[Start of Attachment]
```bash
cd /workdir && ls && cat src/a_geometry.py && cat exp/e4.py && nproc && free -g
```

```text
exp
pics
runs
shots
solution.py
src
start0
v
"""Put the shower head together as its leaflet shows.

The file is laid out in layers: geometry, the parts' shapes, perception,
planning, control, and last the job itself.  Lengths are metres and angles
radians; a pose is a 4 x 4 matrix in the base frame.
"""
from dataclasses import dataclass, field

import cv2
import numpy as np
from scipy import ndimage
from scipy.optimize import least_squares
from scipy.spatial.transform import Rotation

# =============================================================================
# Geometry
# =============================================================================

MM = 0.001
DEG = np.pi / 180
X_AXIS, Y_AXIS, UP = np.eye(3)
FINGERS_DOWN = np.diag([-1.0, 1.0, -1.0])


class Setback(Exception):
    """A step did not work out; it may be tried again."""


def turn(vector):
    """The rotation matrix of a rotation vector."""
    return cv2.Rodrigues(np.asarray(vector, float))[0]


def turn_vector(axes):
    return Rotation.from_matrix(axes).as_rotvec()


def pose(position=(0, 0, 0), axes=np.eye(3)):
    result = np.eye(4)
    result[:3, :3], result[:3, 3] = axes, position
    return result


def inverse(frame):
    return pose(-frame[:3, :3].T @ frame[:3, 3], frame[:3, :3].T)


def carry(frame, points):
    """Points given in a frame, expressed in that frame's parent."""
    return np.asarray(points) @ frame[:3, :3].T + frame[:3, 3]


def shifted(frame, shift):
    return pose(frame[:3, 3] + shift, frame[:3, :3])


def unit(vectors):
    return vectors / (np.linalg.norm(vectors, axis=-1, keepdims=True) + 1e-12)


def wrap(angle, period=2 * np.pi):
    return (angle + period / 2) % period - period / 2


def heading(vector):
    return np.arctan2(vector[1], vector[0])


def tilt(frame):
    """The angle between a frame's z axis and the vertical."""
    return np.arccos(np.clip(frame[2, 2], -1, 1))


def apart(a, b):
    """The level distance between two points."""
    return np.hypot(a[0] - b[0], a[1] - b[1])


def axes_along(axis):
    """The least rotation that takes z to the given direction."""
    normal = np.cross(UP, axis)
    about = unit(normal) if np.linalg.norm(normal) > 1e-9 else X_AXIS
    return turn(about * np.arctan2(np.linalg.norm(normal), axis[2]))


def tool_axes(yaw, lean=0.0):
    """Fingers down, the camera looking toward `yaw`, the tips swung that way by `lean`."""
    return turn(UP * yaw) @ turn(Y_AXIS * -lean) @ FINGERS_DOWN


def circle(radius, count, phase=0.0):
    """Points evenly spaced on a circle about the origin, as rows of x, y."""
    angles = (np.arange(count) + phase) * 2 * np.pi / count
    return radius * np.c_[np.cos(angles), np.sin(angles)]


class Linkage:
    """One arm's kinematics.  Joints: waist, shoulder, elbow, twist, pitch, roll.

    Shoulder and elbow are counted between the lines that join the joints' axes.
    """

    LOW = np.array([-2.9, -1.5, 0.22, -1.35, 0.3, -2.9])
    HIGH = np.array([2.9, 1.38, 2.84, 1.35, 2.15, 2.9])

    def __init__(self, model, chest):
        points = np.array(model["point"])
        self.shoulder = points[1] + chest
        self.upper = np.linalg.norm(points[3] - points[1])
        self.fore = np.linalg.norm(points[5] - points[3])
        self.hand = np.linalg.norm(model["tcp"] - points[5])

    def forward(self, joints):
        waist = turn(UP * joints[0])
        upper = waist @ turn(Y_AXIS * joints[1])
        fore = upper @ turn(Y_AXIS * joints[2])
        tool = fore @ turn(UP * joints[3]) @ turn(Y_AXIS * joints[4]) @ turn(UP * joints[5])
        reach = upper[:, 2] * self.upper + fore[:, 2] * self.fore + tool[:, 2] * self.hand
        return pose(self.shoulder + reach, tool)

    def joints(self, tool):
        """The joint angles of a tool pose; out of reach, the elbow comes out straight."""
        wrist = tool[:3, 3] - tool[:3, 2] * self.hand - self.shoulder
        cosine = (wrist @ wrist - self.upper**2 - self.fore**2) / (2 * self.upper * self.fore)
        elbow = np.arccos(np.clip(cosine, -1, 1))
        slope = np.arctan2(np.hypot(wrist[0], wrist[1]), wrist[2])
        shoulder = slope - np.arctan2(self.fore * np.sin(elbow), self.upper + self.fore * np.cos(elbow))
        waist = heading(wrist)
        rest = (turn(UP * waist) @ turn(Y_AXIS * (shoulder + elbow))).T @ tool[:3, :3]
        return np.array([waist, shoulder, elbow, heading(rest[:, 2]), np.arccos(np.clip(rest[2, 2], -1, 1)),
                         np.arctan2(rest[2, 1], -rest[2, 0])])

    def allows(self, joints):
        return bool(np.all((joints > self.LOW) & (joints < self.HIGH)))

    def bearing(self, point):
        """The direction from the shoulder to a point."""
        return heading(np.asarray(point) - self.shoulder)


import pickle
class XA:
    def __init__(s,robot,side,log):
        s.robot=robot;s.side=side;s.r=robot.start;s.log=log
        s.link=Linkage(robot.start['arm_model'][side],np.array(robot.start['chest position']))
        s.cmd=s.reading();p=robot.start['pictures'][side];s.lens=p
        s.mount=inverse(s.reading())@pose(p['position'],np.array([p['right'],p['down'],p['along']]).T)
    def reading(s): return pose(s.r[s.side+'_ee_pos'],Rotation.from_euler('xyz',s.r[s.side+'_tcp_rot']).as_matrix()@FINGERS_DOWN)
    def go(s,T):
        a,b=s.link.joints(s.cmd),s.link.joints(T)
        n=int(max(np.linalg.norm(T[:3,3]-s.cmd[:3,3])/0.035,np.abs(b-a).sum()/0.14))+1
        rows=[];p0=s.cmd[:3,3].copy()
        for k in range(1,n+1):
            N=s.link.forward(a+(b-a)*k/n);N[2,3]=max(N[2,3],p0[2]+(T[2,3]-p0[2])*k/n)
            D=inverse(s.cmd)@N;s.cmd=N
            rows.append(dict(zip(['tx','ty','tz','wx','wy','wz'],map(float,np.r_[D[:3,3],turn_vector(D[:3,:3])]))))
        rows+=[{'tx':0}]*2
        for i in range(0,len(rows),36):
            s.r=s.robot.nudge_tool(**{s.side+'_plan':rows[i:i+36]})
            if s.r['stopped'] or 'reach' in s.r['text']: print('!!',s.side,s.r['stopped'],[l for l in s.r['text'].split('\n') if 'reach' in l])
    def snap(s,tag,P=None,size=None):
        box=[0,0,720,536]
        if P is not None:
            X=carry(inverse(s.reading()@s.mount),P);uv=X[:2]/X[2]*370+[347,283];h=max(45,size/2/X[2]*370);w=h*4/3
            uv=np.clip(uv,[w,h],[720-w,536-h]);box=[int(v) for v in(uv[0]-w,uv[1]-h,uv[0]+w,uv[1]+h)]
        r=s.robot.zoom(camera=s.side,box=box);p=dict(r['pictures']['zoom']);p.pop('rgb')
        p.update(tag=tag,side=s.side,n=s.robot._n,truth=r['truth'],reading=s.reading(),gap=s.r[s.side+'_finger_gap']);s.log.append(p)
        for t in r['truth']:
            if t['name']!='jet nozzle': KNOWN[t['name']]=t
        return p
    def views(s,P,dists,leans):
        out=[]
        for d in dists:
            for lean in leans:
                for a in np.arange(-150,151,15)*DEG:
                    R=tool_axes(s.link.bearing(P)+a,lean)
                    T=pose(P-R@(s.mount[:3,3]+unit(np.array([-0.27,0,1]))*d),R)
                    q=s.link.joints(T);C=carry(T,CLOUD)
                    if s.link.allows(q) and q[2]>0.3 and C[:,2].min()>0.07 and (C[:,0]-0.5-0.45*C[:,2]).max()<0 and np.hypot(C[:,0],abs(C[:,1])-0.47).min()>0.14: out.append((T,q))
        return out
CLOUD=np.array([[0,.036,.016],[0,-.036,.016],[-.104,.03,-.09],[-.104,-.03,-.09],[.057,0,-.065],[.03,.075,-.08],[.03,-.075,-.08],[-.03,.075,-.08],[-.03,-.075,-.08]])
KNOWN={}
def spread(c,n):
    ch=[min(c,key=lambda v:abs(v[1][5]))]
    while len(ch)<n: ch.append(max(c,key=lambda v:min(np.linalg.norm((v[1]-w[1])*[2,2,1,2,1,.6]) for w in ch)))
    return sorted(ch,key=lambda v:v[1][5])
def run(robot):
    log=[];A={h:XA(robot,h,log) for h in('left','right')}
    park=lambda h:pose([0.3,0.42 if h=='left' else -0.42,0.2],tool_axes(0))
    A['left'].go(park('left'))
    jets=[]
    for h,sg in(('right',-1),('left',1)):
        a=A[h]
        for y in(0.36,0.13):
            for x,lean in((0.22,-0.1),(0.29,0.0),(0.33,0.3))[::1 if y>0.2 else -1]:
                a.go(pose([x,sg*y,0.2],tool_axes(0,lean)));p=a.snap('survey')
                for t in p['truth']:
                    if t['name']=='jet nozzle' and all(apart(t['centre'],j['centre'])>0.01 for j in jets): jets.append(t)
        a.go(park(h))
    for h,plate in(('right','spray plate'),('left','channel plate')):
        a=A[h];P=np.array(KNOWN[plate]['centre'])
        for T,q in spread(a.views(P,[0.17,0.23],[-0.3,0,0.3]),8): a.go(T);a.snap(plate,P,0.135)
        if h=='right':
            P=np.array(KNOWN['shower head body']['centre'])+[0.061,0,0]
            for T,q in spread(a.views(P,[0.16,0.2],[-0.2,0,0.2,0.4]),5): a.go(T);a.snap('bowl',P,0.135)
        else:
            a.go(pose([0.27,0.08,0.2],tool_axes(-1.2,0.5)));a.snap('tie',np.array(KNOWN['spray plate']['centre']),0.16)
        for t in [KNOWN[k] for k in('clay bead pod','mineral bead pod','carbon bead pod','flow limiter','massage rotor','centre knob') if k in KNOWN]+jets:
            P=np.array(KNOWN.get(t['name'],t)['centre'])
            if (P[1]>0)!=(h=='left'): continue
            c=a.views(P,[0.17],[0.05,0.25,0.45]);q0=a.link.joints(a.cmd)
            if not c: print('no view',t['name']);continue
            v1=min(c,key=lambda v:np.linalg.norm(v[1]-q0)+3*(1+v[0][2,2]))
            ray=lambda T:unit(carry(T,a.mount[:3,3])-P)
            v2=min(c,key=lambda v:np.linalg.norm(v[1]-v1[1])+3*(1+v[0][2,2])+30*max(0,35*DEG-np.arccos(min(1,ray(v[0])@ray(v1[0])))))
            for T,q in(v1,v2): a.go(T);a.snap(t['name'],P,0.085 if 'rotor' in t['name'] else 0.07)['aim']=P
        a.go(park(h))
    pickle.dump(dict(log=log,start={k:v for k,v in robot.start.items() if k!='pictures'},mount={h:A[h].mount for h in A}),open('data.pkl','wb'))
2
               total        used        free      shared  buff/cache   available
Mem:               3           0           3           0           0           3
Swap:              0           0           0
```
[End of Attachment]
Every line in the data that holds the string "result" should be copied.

    result = np.eye(4)
    result[:3, :3], result[:3, 3] = axes, position
    return result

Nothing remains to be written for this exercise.